Des chimistes ont utilisé ChatGPT pour « concevoir et réaliser des réactions chimiques complexes à l’aide d’un laboratoire robotisé ». Le système, baptisé « Coscientist », peut concevoir, coder et réaliser plusieurs réactions à l’aide d’un appareil robotisé. Leur approche a été décrite dans la revue Nature [1].
« Le moment où j’ai vu une intelligence non organique capable de planifier, de concevoir et d’exécuter de manière autonome une réaction chimique inventée par l’homme, j’ai été stupéfait », déclare le chimiste Gabe Gomes de l’université Carnegie Mellon de Pittsburgh, qui a dirigé ces recherches. « C’était un moment inoubliable ».
Coscientist utilise les derniers grands modèles de langage (LLM), y compris GPT-4, pour parcourir la littérature dans le domaine de la chimie et concevoir les étapes de la réaction qui permettra de fabriquer une molécule à la demande d’un être humain.
Plusieurs synthèses réussies
Les chercheurs ont demandé au système de planifier la synthèse de plusieurs molécules connues : le paracétamol et l’aspirine, ou encore des molécules organiques, la nitroaniline et la phénolphtaléine. Au cours de la phase de planification, Coscientist a été en mesure de déterminer les étapes qui permettraient d’obtenir globalement les meilleurs rendements de réaction. Et « il a fabriqué les molécules correctement ».

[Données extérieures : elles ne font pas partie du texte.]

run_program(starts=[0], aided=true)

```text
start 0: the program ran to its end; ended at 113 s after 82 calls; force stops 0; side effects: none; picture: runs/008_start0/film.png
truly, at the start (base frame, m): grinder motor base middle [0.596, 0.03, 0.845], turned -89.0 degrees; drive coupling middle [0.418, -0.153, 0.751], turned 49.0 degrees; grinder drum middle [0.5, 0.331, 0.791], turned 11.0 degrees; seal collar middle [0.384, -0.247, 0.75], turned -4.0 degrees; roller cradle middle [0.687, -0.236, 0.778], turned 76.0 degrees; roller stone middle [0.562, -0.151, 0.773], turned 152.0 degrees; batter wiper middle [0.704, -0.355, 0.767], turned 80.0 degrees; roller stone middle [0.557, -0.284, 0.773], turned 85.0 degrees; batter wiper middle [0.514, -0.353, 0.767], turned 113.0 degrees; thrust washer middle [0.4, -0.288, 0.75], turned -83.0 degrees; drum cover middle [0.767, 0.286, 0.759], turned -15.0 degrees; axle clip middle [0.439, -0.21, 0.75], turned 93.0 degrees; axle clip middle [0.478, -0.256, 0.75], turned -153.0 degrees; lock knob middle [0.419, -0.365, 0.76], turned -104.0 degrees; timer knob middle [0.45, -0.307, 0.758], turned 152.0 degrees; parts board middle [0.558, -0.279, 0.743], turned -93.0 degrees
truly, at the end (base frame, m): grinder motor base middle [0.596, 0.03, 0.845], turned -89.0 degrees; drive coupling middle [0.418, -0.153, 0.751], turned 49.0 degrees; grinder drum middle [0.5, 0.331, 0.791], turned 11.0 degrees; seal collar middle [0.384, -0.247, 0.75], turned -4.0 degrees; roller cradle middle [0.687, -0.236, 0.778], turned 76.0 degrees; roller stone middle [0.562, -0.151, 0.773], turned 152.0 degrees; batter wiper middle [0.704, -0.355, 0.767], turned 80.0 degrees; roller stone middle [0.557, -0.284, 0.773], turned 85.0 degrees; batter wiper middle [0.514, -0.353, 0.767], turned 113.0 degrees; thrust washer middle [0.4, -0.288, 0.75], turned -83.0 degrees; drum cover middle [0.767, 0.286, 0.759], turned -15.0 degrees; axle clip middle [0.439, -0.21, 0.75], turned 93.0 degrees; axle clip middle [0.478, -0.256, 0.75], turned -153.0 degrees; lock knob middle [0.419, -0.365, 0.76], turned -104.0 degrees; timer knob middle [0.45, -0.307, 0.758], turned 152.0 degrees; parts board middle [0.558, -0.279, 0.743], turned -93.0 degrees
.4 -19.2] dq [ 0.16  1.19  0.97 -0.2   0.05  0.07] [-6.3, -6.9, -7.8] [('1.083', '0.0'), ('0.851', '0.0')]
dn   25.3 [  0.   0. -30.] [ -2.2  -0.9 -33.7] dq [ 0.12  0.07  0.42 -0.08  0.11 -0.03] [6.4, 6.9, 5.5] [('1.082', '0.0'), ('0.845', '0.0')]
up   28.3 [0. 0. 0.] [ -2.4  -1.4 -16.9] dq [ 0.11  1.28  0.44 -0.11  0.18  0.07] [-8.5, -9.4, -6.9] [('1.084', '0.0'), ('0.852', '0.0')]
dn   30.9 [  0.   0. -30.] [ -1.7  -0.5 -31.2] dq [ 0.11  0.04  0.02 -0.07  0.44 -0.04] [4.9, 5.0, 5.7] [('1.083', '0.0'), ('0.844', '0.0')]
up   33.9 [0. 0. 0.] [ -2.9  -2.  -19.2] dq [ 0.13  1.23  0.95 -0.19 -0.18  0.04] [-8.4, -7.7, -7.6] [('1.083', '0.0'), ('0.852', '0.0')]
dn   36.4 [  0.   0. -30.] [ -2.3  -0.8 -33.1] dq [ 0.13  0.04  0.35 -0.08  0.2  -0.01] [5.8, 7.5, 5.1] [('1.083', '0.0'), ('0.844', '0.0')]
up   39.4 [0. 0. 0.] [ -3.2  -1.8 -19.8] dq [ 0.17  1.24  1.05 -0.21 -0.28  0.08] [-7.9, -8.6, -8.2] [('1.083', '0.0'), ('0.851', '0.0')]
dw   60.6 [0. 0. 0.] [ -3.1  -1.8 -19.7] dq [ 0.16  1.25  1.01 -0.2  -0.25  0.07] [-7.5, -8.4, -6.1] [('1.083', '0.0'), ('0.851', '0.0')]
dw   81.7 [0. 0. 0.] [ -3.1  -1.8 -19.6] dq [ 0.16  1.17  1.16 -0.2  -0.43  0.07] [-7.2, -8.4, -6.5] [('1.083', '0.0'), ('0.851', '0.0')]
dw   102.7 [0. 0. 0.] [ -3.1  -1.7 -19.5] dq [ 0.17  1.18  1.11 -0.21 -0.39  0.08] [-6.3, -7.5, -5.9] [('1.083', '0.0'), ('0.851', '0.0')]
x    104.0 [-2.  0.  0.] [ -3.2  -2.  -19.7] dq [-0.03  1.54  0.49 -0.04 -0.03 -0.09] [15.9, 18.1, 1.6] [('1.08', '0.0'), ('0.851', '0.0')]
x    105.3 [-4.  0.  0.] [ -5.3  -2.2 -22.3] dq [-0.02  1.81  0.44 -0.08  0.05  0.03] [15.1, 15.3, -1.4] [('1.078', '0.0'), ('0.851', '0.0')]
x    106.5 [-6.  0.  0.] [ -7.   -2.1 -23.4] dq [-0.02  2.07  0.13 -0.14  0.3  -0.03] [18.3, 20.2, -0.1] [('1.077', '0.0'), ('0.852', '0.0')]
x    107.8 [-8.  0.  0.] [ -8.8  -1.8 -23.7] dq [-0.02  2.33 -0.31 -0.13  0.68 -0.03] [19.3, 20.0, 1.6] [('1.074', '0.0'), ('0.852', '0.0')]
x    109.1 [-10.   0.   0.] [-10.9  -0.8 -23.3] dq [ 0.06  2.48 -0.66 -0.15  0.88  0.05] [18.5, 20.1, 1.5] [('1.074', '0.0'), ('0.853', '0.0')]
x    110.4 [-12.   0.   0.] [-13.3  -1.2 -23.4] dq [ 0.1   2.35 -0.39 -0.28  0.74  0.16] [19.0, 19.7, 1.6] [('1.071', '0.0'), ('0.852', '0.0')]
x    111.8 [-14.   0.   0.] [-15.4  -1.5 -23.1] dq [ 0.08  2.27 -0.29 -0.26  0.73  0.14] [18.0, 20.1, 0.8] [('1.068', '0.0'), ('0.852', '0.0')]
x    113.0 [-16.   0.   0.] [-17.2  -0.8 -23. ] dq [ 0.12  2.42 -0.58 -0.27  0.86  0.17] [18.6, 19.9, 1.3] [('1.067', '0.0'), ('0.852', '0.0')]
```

L’équipe a également tenté une « expérience plus complexe » en demandant à Coscientist d’exécuter une réaction appelée couplage de Suzuki-Miyaura, qui forme des liaisons carbone-carbone et « joue un rôle important dans la découverte de médicaments ». Le système a également réussi ce test.
Un domaine d’avenir ?
D’autres « robots chimistes » sont développés en parallèle. Ainsi, Andrew White, chimiste à l’université de Rochester, à New York, a dirigé l’équipe à l’origine de ChemCrow. Cet autre système « peut planifier et fabriquer une série de molécules, y compris l’insecticide DEET2 ».
Tiago Rodrigues, chimiste à l’université de Lisbonne, voit « un avenir » où les laboratoires seront « autopilotés ». Et « les outils d’IA sont nécessaires pour automatiser complètement le cycle conception-fabrication-essai ». Toutefois, « la plupart des questions de recherche, en particulier dans le domaine de la découverte de médicaments, sont encore hors de portée », car « ce n’est pas seulement une bonne compréhension de la chimie qui est nécessaire, mais aussi de la biologie ».

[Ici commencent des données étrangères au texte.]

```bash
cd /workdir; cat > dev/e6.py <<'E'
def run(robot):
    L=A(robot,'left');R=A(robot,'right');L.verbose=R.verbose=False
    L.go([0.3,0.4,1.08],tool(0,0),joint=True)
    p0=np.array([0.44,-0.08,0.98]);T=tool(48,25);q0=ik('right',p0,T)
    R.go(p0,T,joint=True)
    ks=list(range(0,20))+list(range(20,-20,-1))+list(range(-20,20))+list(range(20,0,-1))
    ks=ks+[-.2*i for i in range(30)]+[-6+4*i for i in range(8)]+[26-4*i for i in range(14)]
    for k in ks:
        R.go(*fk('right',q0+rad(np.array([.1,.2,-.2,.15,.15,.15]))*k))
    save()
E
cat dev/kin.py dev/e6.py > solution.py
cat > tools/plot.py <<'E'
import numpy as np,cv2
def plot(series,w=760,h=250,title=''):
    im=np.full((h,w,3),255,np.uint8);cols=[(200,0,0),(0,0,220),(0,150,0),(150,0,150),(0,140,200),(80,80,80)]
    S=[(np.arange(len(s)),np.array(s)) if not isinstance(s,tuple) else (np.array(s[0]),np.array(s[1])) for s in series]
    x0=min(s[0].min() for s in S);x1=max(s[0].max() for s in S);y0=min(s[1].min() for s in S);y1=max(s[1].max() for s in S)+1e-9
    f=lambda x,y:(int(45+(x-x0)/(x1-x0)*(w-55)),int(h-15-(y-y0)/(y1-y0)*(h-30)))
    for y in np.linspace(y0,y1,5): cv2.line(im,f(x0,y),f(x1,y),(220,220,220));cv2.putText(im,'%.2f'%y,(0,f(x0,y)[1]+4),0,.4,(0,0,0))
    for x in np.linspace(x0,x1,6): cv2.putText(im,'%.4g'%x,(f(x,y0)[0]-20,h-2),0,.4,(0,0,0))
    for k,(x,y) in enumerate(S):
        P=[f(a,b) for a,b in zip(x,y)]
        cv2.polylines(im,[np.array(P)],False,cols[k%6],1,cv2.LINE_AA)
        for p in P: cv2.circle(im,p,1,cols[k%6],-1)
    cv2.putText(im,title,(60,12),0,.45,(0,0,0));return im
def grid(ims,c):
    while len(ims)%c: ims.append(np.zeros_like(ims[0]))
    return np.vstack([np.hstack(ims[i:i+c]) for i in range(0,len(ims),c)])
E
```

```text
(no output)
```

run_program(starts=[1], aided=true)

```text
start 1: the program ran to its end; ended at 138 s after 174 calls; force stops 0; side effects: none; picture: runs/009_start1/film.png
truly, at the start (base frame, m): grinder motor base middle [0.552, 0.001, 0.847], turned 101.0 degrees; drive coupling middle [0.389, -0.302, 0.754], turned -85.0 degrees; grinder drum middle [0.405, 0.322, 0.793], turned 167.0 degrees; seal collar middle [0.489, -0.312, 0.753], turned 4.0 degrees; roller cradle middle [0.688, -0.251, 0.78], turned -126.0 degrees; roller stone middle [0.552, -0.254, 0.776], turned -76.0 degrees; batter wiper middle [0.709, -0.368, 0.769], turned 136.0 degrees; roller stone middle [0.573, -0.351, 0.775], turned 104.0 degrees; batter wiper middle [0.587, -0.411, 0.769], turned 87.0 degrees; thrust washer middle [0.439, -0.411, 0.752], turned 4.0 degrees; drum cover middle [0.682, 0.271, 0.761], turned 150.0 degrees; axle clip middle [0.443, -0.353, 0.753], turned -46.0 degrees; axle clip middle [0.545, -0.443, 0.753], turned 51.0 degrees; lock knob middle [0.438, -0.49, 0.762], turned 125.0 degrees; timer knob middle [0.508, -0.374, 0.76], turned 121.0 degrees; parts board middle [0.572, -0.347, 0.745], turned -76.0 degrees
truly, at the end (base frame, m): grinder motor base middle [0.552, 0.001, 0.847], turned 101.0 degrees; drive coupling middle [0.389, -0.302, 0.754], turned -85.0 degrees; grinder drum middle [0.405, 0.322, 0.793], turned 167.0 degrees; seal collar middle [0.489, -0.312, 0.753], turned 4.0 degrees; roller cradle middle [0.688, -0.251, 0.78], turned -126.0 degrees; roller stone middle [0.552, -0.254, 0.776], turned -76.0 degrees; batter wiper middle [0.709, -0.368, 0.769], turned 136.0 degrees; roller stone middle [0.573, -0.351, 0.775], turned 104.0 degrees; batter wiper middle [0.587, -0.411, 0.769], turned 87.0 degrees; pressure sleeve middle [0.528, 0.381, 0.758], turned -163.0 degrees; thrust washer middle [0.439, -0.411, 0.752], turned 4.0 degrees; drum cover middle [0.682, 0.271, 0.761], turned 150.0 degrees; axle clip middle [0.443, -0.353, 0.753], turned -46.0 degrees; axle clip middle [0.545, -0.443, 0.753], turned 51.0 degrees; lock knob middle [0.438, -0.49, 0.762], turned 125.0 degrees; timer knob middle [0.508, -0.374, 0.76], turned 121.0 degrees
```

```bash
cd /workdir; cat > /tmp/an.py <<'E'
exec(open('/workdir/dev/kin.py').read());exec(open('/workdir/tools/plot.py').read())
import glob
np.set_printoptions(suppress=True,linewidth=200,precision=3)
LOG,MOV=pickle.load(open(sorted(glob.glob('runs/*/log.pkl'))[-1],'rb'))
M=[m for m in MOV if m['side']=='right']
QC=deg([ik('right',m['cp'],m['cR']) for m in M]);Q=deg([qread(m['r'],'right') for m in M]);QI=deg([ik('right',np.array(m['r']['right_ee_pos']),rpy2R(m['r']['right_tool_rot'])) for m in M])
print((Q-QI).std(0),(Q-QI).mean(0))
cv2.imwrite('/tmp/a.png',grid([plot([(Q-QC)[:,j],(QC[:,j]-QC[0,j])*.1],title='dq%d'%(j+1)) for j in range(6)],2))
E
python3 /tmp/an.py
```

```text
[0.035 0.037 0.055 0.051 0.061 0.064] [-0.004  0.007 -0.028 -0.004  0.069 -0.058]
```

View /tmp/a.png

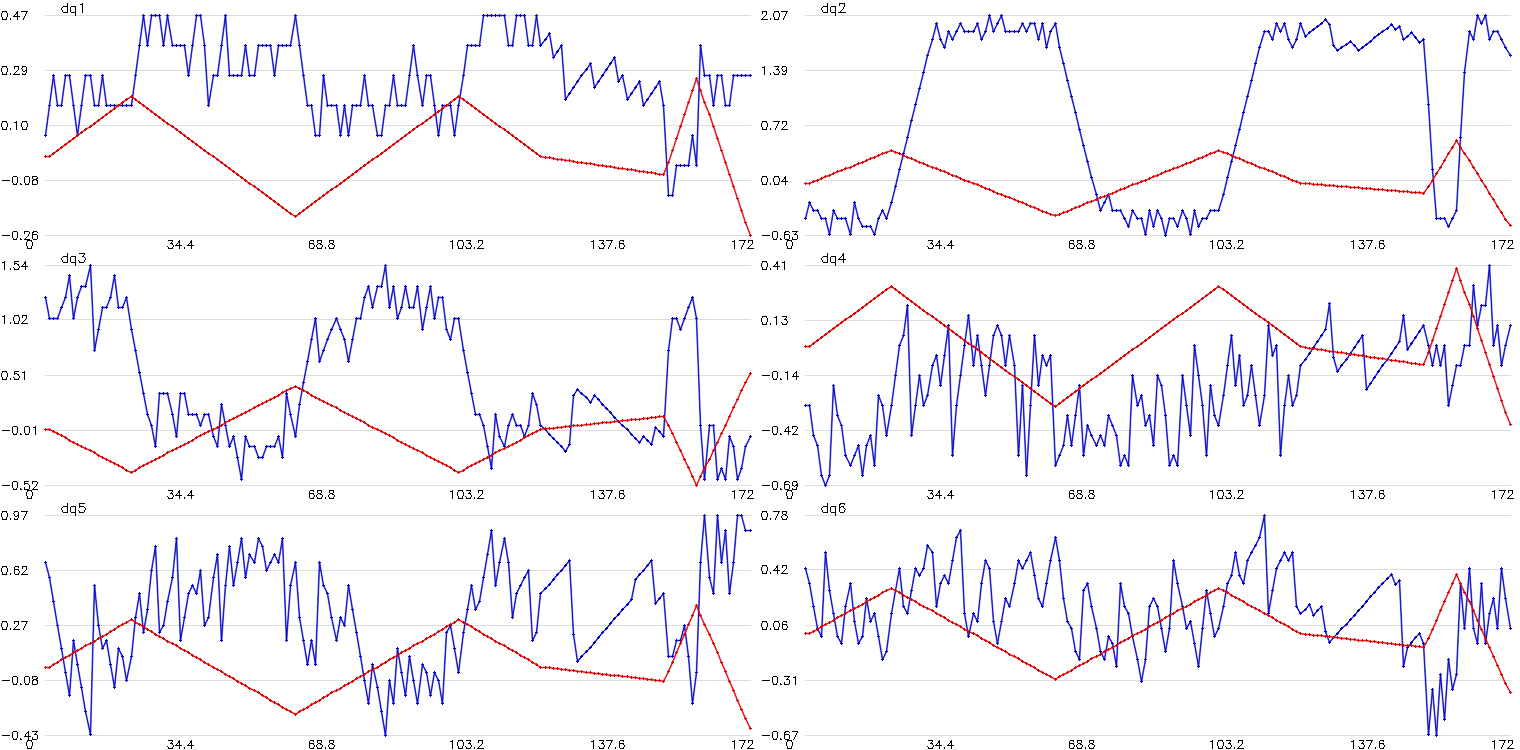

L’équipe de Gabe Gomes n’a pas mis en libre accès le code complet de son invention. En effet, le scientifique estime qu’« il est important de réfléchir attentivement à la manière dont des technologies telles que Coscientist et ChemCrow sont utilisées, et à l’endroit où elles le sont, car certaines applications sont susceptibles d’être dangereuses ».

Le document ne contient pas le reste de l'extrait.